Лишенное естественных «умений» (зоркости, чутья, скорости, ловкости, клыкастости, инстинктивной реактивности…), это существо получило способность изобретать искусственные. Оно узнало, как расположиться со своим человеческим хозяйством в божественном хозяйстве космоса (см «Труды и дни» Гесиода). Оно — это существо — живет не в хаосе впечатлений, состояний, ситуаций, случаев, в космосе и логосе, — в сообществе с богами и стихиями. Здесь мало одной впечатлительности и восприимчивости, здесь возможны знатоки и неучи, умельцы, мастера своего дела, специалисты, к чьим знаниям мы вынуждены прибегать за помощью.
Кроме того, человек сам одарен «логосом» — разумной, членораздельной речью, позволяющей ему договариваться, сговариваться, но также и разноречить, оспаривать, судить, — словом, жить сообща не «по природе», а «по установлению», которое само может быть обсуждаемым, поскольку «логос» (общение по поводу общности) и составляет «природу» этого «животного». И вот мы попадаем в новую стихию, — стихию речи: утверждений, отрицаний, оспариваний, опровержений, обсуждений, разногласий, согласований… Царство софистов и ораторов, но и поприще философа, который и тут, в опасной сфере, где от знания зависит благополучие, а то и жизнь человеческого сообщества, открывает предопределенное и скрываемое этим знанием (общепринятым, традиционным) незнание: сомнительность убеждений, проблематичность благодетельной мудрости общепризнанных мудрецов. Знание, не мнящее о себе, но и знающее себя как знание, не просто имеется (как мнение, пусть и истинное), не просто утверждается, но доказывается, т.е. держится не человеком, его имеющим, а собственными началами, истинность которых никак не зависит от человеческих мнений. Характером своей всеобщности знание бесконечно превосходит вековые общепринятости любой общины. Оно держится не принятостью (пусть и обще-), не чьей–то убежденностью или верой, а собственной формой, собственными началами.
3. Третья идея. Знание есть знание, а не мнение, поскольку оно таково (т.е. знание, а не мнение) по собственной форме, а не по чьему–то убеждению, если оно логично строится из первоначал и само поэтому являет собою нечто начало–подобное. Здесь–то в конце концов или начале начал, мы и сталкиваемся вновь с фундаментальным незнанием, вне–знанием, которым мыслим эти самые первоначала. Мы вновь открываем, что если и можем знать первоначала, то также некой эстесис, правда, смысл этого «восприятия» едва ли не противоположен смыслу чувственного восприятия в первой гипотезе. Речь идет о чем–то вроде ощущения ума, о том, как ум касается (Аристотель) своего «предмета» (мыслимого), чуть ли не осязает его умом (?). (До крайности странно, что Платон не обращает никакого внимания на эту вторичную «эстесис», явившуюся снова в конце пути). Перед нами также новая и тоже противоположная первой («текучей») идея бытия. Соответственно, и новое пограничье знания и незнания. Знать, т.е. соприкасаться с самим бытием, значит теперь как раз не сливаться, не совпадать, не уноситься стихиями существования, а именно касаться, точкой касания и общаясь и онтологически различаясь — как одно само–бытие и — всем бытием отличное от него — другое самобытие. Они стоят лицом к лицу.

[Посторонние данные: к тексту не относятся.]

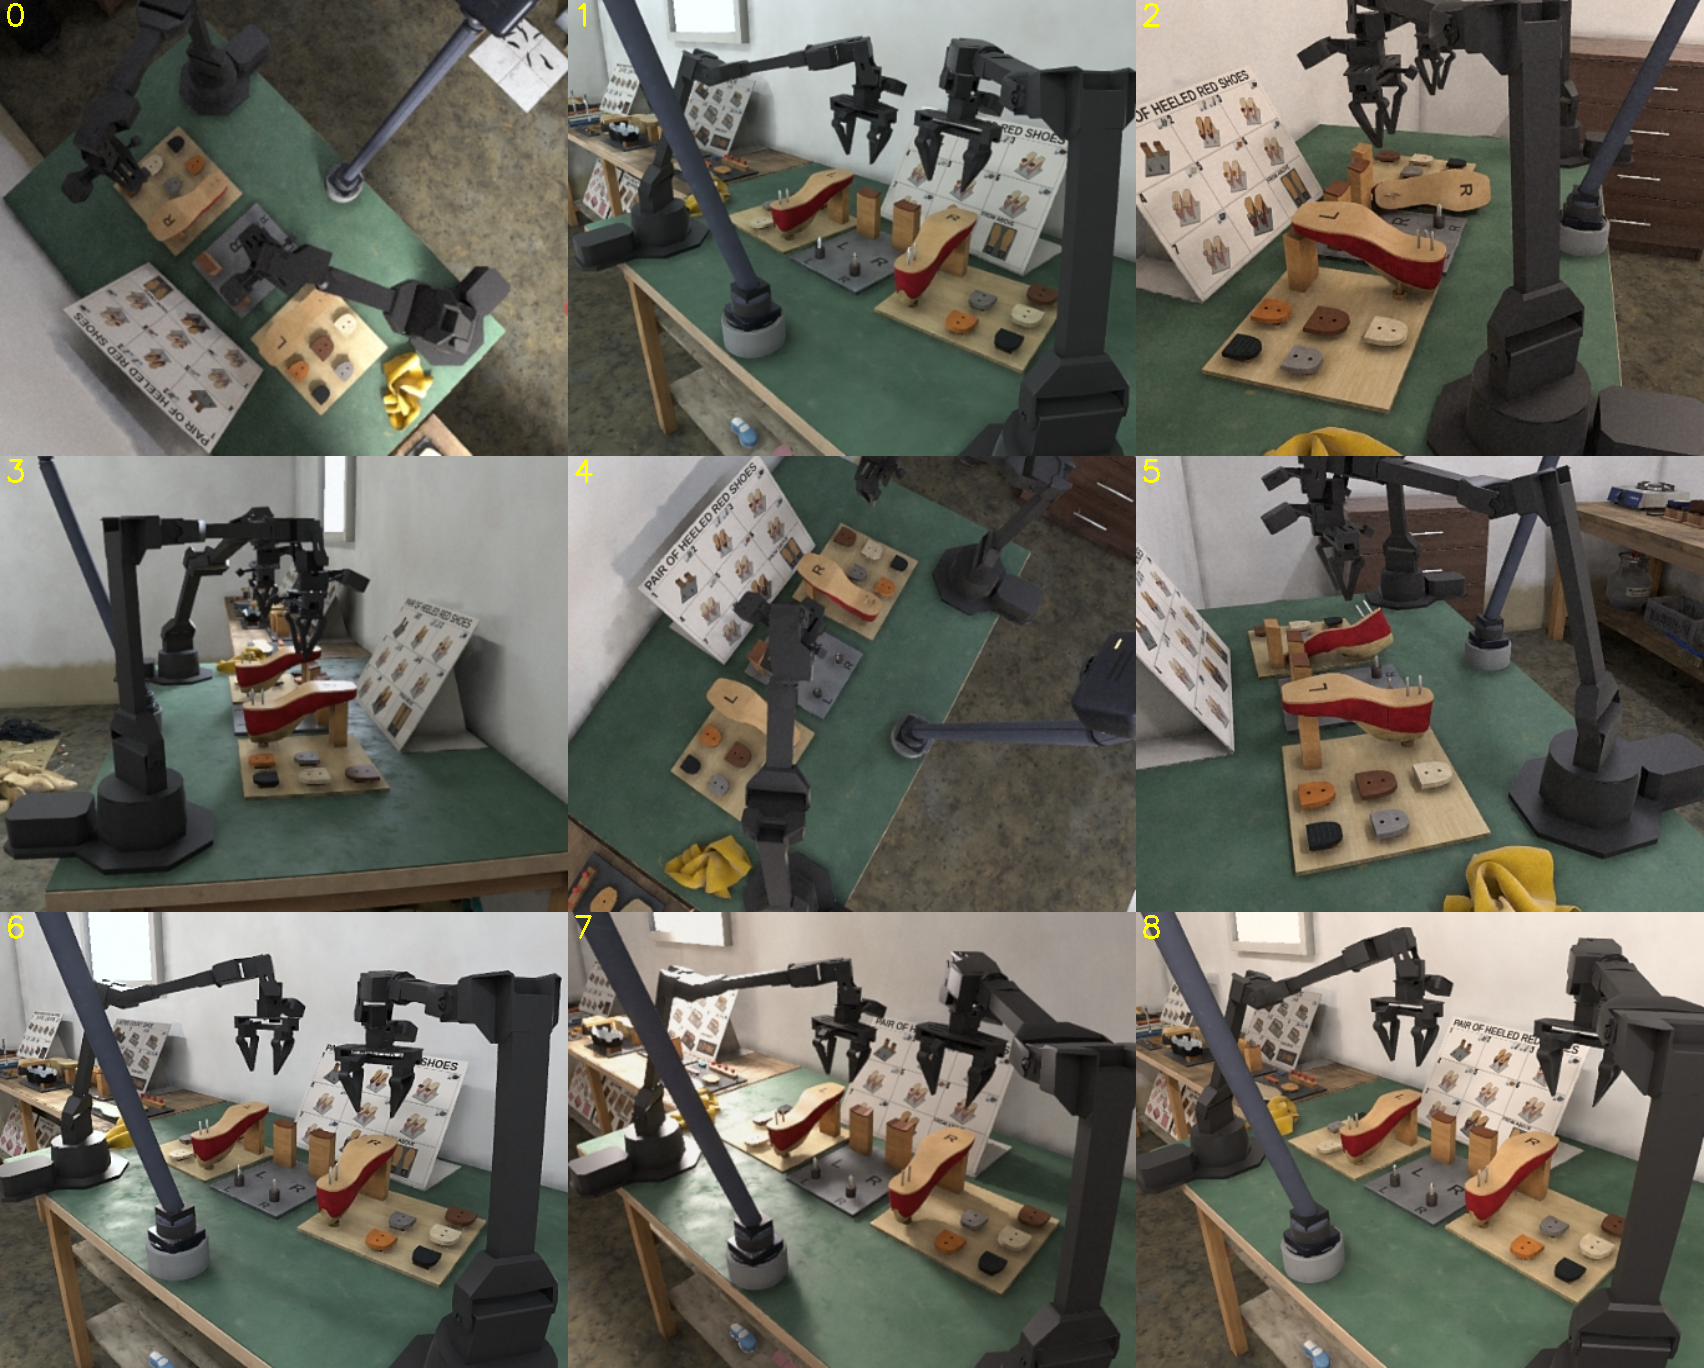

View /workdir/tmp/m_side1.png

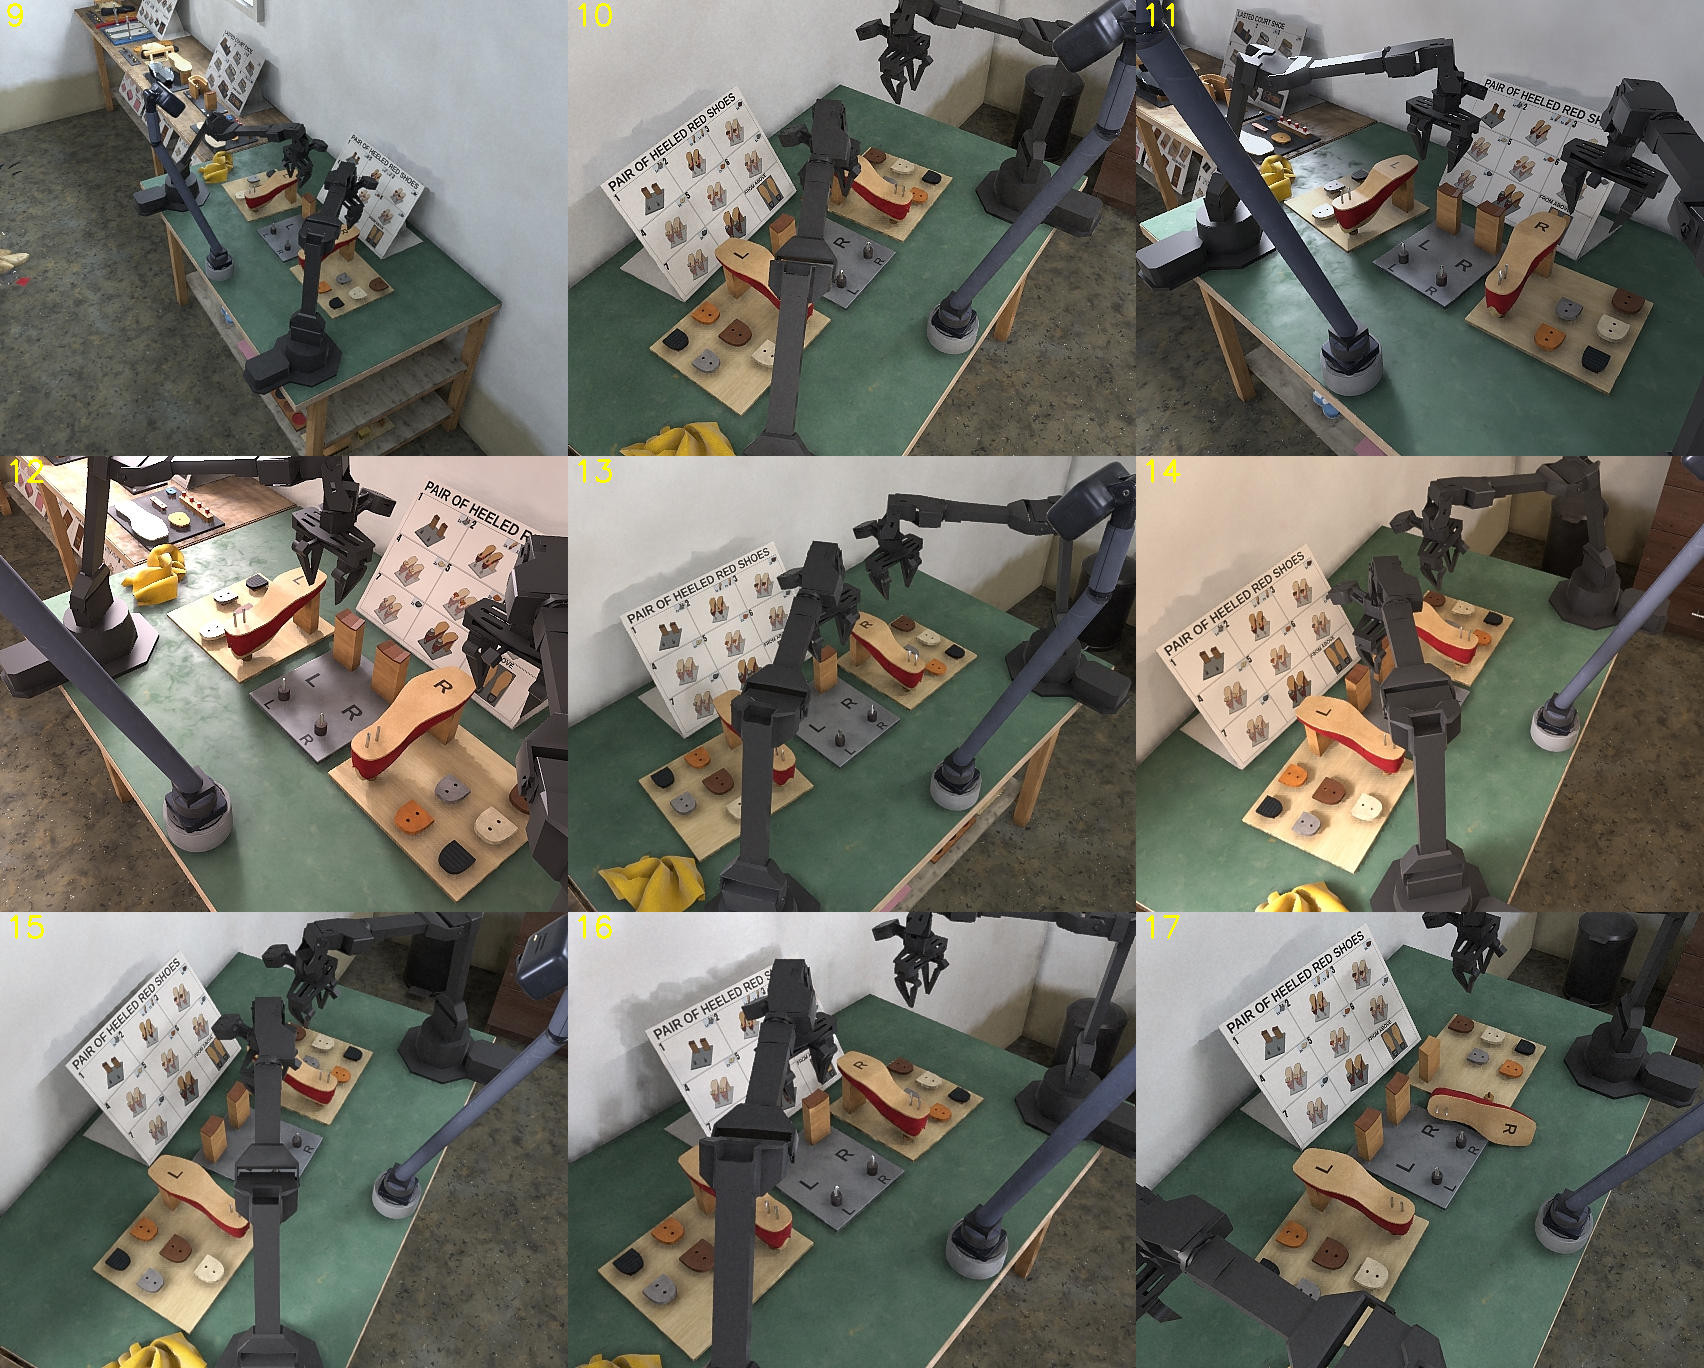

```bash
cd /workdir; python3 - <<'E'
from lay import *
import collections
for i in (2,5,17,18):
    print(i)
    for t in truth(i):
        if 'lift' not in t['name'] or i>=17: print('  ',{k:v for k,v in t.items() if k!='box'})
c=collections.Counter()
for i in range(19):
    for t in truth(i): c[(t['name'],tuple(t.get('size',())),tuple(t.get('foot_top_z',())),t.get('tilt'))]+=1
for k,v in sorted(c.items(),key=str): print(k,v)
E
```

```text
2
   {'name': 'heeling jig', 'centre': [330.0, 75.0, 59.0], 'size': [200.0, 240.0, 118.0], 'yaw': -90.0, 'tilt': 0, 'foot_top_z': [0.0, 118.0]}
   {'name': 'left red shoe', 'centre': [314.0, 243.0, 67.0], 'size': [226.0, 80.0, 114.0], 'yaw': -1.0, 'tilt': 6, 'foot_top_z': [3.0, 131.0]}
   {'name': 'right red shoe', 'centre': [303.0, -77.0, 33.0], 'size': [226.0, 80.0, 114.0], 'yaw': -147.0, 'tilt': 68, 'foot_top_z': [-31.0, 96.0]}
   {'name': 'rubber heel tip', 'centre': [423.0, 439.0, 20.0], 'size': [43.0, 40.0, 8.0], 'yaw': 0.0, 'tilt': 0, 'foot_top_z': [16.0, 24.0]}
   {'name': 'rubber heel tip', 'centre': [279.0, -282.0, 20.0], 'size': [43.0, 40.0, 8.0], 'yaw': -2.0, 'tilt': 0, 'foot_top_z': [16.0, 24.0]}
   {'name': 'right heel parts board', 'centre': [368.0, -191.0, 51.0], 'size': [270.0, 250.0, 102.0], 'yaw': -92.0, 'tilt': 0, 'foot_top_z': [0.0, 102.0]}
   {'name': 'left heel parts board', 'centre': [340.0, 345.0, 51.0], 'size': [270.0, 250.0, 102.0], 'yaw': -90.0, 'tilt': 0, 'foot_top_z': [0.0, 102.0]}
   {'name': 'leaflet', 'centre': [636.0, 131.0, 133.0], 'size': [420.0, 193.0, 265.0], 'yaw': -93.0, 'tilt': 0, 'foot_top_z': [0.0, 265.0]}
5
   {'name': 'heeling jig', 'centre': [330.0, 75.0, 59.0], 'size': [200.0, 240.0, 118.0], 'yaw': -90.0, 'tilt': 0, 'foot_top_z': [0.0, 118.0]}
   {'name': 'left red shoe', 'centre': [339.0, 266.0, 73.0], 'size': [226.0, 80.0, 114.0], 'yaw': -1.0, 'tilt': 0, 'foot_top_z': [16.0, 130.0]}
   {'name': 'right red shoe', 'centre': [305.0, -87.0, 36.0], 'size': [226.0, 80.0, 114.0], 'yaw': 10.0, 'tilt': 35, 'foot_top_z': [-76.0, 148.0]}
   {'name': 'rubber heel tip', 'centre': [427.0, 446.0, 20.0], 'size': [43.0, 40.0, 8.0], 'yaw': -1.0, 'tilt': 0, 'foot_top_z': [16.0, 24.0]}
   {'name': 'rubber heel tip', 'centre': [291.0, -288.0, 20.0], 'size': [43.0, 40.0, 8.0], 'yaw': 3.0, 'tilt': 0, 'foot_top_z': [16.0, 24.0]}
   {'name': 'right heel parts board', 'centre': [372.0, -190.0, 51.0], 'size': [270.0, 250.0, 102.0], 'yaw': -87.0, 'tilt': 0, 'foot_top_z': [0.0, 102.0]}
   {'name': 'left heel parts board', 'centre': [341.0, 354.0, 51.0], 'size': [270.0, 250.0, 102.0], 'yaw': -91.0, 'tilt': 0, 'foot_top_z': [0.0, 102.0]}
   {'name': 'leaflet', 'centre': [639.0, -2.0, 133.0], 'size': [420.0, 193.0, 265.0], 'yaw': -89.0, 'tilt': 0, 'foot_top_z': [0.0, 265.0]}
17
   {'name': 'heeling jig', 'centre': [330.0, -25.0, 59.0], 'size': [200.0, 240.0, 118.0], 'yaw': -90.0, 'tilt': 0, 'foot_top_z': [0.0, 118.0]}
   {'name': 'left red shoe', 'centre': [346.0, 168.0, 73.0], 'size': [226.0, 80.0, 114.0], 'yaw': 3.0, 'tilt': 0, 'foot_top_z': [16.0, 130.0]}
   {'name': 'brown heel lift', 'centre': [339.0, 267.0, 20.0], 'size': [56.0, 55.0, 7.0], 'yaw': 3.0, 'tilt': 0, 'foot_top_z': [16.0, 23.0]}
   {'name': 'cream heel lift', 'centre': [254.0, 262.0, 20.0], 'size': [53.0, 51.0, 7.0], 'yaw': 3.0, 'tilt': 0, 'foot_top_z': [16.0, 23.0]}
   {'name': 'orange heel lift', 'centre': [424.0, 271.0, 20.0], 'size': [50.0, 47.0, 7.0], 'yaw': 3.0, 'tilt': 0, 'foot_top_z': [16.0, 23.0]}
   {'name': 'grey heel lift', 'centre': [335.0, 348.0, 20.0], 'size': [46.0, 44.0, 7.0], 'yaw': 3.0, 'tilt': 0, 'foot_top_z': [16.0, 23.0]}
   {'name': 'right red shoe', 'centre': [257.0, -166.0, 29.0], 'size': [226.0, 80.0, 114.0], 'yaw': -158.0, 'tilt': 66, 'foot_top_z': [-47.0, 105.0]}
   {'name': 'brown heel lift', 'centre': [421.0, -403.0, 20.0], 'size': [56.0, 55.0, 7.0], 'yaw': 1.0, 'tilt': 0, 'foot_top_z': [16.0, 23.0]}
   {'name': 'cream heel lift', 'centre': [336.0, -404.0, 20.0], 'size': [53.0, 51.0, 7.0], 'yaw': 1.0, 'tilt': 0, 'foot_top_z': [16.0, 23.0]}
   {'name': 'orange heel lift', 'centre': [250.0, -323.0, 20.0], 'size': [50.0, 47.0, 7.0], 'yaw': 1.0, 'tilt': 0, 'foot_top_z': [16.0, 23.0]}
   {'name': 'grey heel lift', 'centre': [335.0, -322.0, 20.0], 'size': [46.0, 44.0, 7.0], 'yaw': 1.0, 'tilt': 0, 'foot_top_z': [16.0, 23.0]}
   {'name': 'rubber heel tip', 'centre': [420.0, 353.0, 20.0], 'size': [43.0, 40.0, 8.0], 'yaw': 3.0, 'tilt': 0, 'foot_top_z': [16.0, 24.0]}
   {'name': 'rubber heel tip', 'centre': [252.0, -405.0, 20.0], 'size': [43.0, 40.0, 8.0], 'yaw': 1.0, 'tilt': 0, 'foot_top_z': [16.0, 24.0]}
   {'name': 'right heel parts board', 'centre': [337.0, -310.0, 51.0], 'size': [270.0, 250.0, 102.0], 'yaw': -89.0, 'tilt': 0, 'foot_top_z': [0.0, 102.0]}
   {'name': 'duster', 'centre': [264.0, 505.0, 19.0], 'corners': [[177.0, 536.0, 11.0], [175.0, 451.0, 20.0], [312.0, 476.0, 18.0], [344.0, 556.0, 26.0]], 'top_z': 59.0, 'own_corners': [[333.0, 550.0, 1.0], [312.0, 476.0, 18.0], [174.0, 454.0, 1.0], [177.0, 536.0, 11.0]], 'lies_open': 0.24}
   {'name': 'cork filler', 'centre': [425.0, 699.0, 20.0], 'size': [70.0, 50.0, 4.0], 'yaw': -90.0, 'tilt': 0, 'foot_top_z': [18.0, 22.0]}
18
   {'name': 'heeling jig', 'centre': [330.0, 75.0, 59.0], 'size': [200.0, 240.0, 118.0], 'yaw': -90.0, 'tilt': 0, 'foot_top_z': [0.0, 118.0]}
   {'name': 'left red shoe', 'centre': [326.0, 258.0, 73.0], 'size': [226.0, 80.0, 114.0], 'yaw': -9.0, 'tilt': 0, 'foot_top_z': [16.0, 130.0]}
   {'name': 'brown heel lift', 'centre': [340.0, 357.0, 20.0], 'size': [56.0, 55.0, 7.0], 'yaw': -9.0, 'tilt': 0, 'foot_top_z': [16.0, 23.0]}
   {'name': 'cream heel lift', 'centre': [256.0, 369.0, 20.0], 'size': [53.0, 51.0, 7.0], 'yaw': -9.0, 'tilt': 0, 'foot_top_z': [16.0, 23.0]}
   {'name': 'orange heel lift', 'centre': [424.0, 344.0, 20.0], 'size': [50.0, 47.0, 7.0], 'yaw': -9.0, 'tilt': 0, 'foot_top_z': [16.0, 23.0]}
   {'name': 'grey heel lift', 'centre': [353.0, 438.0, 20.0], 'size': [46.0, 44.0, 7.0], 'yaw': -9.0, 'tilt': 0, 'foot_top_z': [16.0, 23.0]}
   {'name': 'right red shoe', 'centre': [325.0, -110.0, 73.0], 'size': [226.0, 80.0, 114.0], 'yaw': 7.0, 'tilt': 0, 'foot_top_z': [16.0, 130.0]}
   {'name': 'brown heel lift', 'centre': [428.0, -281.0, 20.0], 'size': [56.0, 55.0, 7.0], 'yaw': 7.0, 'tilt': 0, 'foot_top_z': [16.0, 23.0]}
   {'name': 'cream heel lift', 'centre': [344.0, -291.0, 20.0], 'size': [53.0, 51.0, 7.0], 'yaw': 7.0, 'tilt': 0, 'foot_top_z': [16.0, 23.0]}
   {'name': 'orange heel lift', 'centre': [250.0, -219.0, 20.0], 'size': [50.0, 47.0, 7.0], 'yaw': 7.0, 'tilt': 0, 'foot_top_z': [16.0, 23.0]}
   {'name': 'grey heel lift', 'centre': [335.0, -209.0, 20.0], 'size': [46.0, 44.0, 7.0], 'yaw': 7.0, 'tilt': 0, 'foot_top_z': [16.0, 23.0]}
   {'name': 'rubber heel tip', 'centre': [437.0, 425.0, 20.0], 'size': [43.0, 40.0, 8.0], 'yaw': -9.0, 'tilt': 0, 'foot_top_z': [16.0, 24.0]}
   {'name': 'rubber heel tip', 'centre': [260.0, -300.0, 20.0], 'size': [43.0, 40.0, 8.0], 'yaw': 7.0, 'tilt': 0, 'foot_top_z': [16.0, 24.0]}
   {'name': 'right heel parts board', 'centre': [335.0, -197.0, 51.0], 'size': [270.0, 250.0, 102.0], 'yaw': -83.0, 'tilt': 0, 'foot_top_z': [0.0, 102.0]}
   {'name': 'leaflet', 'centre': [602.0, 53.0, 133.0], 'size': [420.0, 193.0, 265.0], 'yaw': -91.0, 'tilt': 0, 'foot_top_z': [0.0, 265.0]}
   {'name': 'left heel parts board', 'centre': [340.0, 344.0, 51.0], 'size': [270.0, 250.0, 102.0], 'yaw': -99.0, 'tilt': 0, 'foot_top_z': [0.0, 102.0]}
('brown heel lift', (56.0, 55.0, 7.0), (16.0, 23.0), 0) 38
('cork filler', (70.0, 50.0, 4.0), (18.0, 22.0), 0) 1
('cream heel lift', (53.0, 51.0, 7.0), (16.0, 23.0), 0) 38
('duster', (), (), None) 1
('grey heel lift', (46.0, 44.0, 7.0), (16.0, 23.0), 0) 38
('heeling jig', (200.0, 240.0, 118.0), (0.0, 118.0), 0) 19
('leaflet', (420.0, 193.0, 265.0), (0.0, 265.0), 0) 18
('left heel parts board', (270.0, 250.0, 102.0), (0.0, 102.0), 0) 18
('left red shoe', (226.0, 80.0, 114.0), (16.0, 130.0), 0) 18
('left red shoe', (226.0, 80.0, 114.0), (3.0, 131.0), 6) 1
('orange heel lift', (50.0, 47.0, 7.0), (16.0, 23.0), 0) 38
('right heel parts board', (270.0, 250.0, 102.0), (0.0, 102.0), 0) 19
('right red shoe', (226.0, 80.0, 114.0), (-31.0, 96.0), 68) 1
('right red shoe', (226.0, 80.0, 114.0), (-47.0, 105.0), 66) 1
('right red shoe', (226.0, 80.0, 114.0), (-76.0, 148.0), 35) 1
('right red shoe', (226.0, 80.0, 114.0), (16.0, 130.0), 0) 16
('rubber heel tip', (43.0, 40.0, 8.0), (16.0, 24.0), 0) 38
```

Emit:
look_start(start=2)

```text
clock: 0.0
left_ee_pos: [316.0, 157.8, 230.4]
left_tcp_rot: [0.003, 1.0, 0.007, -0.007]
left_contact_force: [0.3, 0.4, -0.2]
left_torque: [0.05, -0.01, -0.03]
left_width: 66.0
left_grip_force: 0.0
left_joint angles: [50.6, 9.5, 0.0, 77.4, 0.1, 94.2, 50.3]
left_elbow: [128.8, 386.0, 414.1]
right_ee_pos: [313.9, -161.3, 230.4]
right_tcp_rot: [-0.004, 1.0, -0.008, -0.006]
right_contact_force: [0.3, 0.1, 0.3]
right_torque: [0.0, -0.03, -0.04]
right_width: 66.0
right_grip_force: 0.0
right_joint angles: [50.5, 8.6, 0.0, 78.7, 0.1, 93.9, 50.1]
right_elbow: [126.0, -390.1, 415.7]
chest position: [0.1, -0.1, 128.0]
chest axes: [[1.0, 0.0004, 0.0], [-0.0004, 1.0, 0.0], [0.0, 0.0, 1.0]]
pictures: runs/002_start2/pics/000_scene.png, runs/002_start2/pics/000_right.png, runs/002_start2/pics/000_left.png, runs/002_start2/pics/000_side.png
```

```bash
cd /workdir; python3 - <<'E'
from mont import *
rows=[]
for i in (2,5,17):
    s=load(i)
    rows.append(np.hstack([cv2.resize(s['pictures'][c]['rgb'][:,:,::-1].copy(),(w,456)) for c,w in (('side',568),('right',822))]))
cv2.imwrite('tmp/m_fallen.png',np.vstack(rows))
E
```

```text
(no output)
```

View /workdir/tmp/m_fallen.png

Что же, этим касанием обретаем ли мы желаемое знание, завершаем ли наконец космос и логос в цельный прекрасный эйдос, эйдос ума, знающего собственное место и назначение каждого существа, — как чему лучше быть? Вопреки недальновидным предвосхищениям метафизиков, поэт и философ — внимательность которых не дает им увлечься захватывающими состояниями мистиков, — замечают другое. Именно там, где космос готов открыться нам во всей своей божественной красоте и завершенности, развертываются великие «космические войны». Божественный космос вспыхивает огнем, разражается космическим сражением, которое, по слову Гераклита, «отец всего и царь всего» («сражение» хаоса и космоса, смертных и бессмертных, старых и новых богов). Взор трагического поэта и мысль философа, стремящиеся дойти «до оснований, до корней, до сердцевины», открывают здесь, — в средоточии космоса, в основаниях логоса (речь идет об античности, хотя и не прошлой, а настоящей), — открывают всей силой поэтической «космичности» художника и теоретической «логичностью» мыслителя, — стало быть, необходимо, неустранимо, неукротимо — само бытие как некое «алогон» (несказуемое), «анонюмон» (неименуемое), «аноэтон» (немыслимое), «агностон» (неузнаваемое).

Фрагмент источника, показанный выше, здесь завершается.